>> Greg Bensinger, The New York Times
Published: 2021-06-15 11:11:15 BdST
That’s a diplomatic way of describing what amounts to tech companies’ cynicism toward their own customers. Time was, companies worked to meet customer needs, but tech businesses have turned that on its head, making it the customer’s job to improve their products, services, advertising and revenue models.
With little regulatory accountability, this pursuit is a particular fixation for the biggest tech companies, which have the unique ability to pinpoint customers’ every online move. As part of this economy of surveillance there is perhaps nothing more valuable than knowing users’ locations.
So it was that Google executives were dismayed over a most inconvenient discovery: When they made it simpler to halt digital location tracking, far too many customers did so. According to recently unredacted documents in a continuing lawsuit brought by the state of Arizona, Google executives then worked to develop technological workarounds to keep tracking users even after they had opted out. So much for the customer always being right.

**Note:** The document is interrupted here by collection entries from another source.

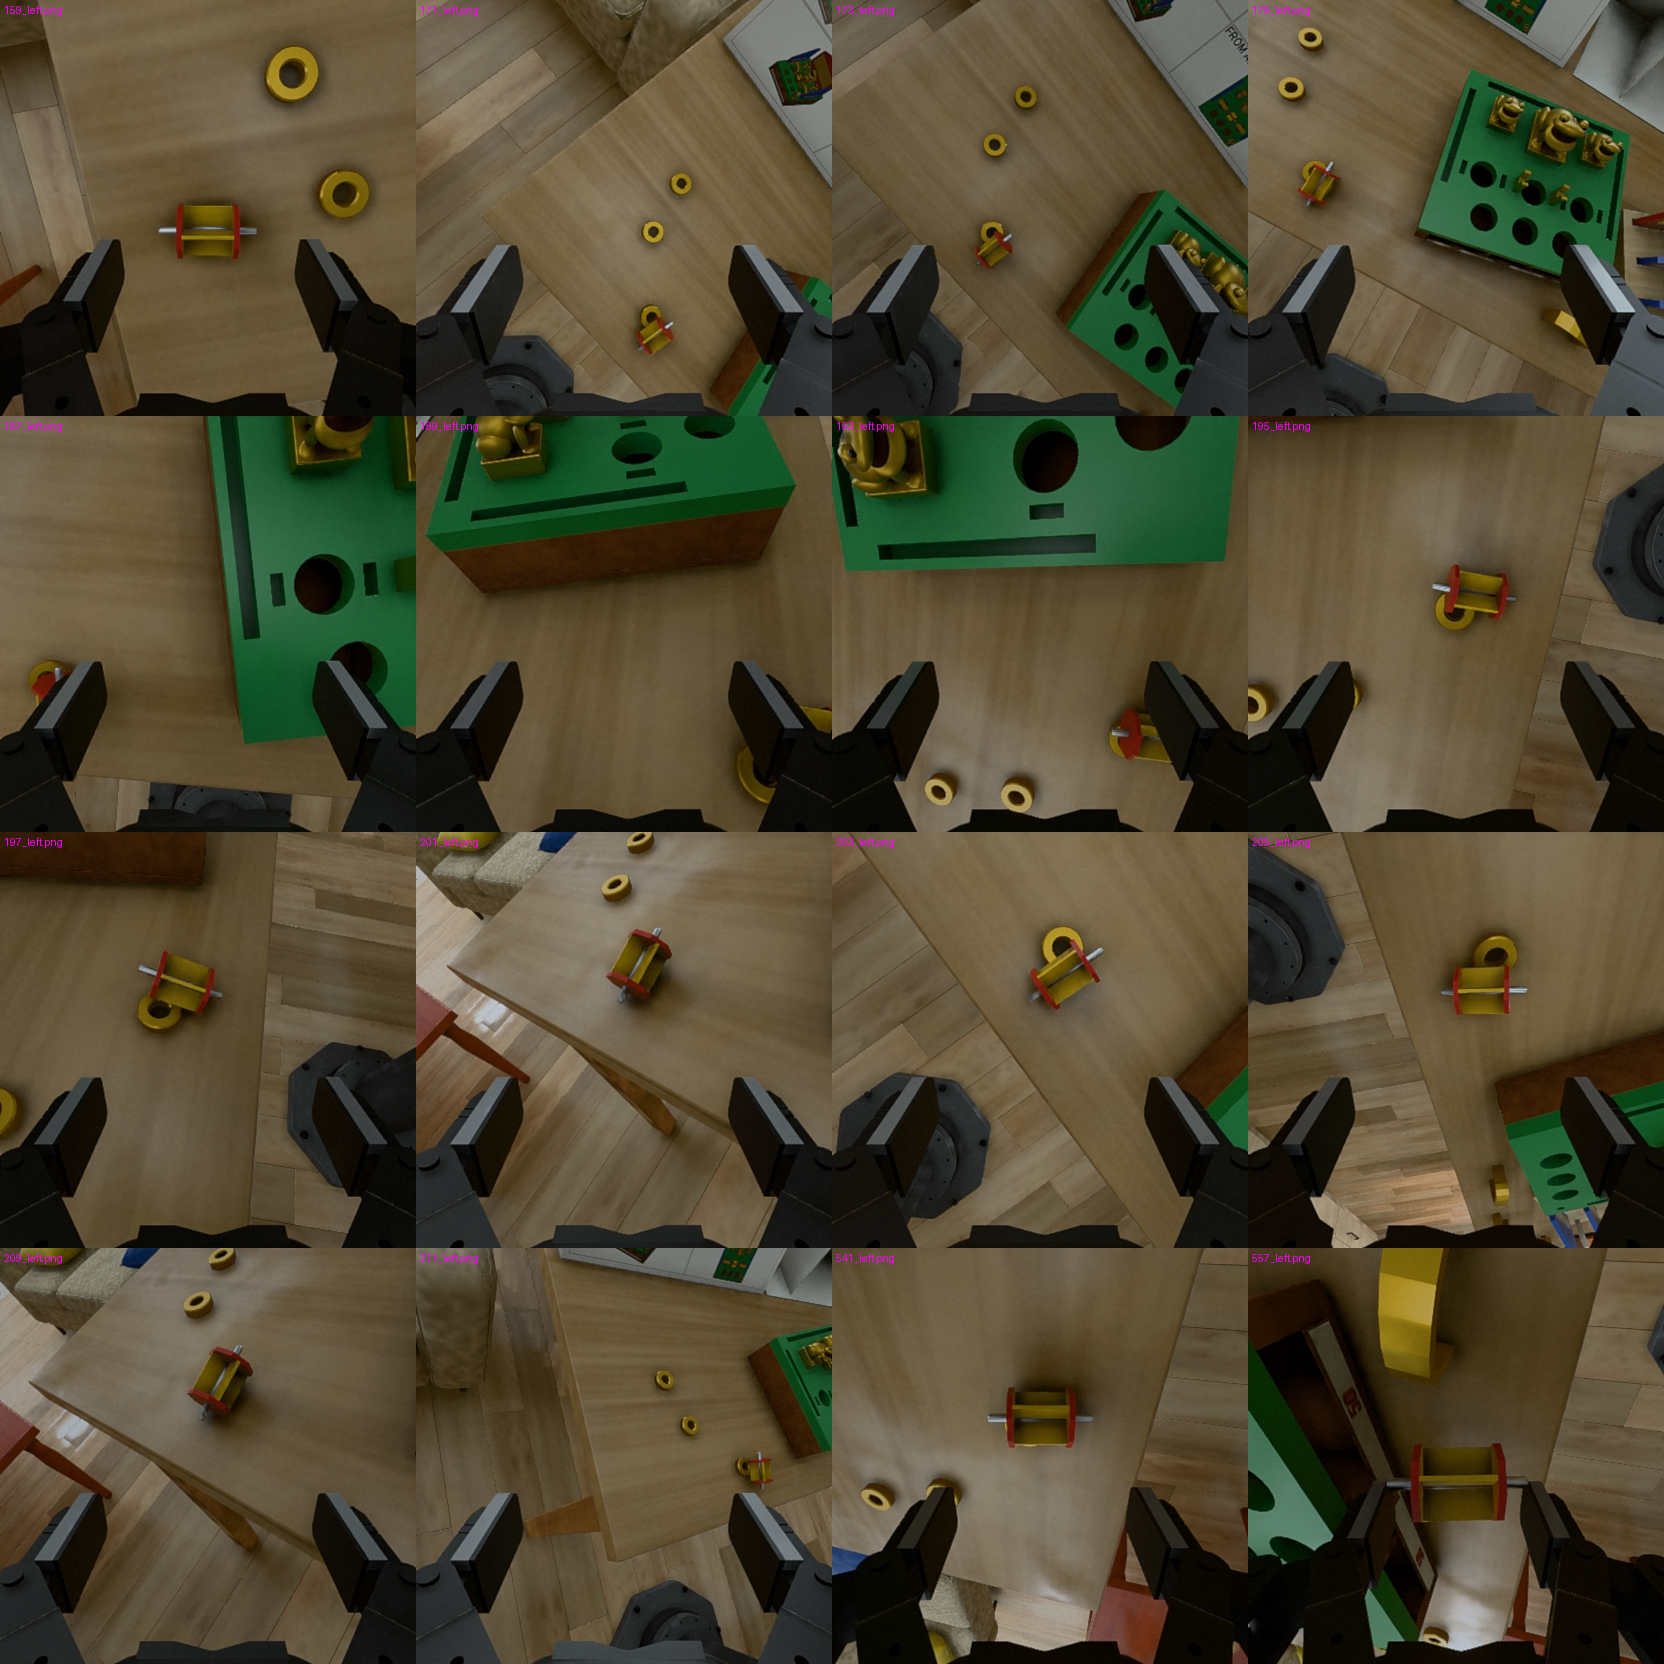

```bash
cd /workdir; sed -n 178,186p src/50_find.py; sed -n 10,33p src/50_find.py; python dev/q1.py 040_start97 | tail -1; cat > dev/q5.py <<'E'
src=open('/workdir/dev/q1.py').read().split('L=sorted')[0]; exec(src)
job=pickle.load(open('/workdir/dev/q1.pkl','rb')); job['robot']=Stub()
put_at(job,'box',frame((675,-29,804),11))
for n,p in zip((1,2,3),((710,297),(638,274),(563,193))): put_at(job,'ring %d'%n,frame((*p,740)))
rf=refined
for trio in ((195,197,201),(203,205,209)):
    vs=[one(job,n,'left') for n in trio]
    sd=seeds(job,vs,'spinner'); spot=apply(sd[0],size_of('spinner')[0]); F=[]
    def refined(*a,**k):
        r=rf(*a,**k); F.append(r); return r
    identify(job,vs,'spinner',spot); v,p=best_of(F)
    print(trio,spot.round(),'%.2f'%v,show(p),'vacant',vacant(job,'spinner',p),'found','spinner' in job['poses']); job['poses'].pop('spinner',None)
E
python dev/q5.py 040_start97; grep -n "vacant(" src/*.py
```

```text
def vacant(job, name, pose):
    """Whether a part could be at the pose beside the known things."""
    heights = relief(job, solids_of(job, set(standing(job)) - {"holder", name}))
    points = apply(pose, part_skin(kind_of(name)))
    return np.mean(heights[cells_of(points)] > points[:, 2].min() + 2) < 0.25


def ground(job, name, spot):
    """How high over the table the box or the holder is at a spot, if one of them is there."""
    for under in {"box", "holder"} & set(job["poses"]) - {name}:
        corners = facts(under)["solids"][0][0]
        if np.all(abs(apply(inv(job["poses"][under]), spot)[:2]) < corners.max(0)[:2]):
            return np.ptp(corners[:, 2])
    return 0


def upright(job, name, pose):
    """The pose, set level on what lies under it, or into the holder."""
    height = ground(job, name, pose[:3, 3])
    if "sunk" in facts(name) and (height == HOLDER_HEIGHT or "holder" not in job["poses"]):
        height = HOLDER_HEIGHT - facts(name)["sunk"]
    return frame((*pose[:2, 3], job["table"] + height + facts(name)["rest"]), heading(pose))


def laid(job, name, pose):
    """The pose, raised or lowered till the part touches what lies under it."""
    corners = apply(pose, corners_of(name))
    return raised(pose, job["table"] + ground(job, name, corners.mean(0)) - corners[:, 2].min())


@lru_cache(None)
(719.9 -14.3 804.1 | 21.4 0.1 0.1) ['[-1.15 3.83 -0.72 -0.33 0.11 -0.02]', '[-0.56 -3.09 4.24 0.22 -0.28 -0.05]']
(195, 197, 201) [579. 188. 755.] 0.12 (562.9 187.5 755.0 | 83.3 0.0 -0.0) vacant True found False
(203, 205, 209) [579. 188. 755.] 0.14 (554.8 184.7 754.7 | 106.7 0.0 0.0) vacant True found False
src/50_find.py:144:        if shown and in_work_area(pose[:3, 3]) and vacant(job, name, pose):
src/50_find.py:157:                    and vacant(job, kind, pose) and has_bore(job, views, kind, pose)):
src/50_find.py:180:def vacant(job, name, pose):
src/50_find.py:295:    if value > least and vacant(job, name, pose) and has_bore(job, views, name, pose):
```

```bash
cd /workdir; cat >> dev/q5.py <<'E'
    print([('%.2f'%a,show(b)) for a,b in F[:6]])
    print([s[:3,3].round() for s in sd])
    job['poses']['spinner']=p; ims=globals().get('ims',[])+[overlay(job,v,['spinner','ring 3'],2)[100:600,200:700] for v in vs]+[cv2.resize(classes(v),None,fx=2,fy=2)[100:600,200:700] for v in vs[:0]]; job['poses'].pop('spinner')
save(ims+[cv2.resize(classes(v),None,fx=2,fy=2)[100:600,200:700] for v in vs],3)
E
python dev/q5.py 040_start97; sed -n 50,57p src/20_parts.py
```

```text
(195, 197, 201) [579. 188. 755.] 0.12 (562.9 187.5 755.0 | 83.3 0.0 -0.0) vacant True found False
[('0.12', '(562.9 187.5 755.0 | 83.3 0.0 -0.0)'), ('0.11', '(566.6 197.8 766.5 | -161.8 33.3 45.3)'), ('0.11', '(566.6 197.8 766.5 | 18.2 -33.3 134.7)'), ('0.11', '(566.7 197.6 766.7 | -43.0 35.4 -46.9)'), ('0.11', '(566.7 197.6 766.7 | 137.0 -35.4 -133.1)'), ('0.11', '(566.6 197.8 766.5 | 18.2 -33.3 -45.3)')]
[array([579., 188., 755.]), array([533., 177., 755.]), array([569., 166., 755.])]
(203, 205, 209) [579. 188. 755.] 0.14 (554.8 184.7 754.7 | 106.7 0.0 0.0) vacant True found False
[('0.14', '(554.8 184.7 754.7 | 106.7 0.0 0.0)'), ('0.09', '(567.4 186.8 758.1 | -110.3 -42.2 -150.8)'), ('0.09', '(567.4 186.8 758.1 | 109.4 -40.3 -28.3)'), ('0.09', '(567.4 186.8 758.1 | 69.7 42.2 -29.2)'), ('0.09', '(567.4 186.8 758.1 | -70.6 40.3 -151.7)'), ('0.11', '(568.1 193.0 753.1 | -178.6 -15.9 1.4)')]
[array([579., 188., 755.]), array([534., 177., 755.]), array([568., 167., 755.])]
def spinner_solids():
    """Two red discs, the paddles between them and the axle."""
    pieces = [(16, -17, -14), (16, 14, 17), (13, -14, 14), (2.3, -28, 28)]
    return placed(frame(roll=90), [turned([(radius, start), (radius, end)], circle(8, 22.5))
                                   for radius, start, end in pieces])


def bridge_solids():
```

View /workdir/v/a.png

Rather than abide by its users’ preferences, Google allegedly tried to make location-tracking settings more difficult to find and pressured smartphone manufacturers and wireless carriers to take similar measures. Even after users turned off location tracking on their devices, Google found ways to continue tracking them, according to a deposition from a company executive.
How then can we accept the company’s word when it says “privacy is at the heart of everything we do”?
According to the documents, one executive — a location product manager no less — couldn’t unpack all the ways Google tracks customers. Other employees complained that there was no clear way for consumers to provide their location to a non-Google app without it ultimately being shared with Google.
The lawsuit stems from a 2018 Associated Press investigation that demonstrated Google’s insatiable appetite for valuable location data and how it stores users’ histories even when users ask the company not to. Arizona alleges that by tracking without users’ consent, Google violated consumer protection laws that prohibit companies from mischaracterising their business practices (Google has denied the allegations).
Only now, three years after the AP report, is Google rolling out an option to obscure precise location data for apps running on its Android mobile software. Really, does a chess app need to know a user is on the 300 block of Lexington Avenue?
It isn’t hard to find other ways that tech companies trample on consumers’ trust. Apple gave users the option to halt apps from tracking their activity across the mobile web, and some 93% of US iPhone users have opted for less tracking. That prompted Facebook to tell customers that they don’t know what’s good for them and other app developers to search for workarounds, evidently against customers’ will.
Amazon engages in the practice as well. It is quietly rolling out a new wireless network known as Sidewalk that siphons bits of users’ Wi-Fi service off one another to ensure devices like Alexa speakers and Ring doorbells work continuously (and it will add third-party devices over time). The company is opting all of its customers in automatically, presumably because if given a real choice they wouldn’t wish to share free with Amazon the Wi-Fi they pay for.
After facing a backlash over humans listening in to its Alexa devices, Amazon once considered automatically opting customers out. But it rejected the notion in favour of one that served its own ends: making Alexa better.
Similar philosophies extend to nearly every corner of how Big Tech operates. The companies choose to opt customers in to data collection schemes, they draw up dense terms of service policies that give users little recourse but to accept and they seek to trick users through crafty design elements. And when they don’t like the laws that customers’ chosen elected representatives pass, they’ve shown they’re willing to spend hundreds of millions to overturn them.
The idealism of Silicon Valley requires believing that technology companies can best solve the world’s problems, one line of code at a time. That line of thinking also glosses over an uncomfortable truth: To achieve cheap or even free services requires justifying a range of behavior that often isn’t in the best interests of consumers.
For all of the past year’s scrutiny of Big Tech — multiple congressional hearings, state and federal lawsuits — the companies grew even bigger and more essential. And bolder: One day after being sued over antitrust concerns, Amazon announced an $8.45 billion plan to buy MGM Studios.
Technology companies’ blithe disregard for consumer desires is an outgrowth of decades of permissive or nonexistent government oversight. Regulators ought to consider how Big Tech’s monopoly power further empowers the companies to ignore their own customers, in part by gobbling up competitors that offer more consumer-friendly services. Whatever the outcome of the Arizona case, if Google and others are willing to continue offering users choices, they should also be willing to respect them.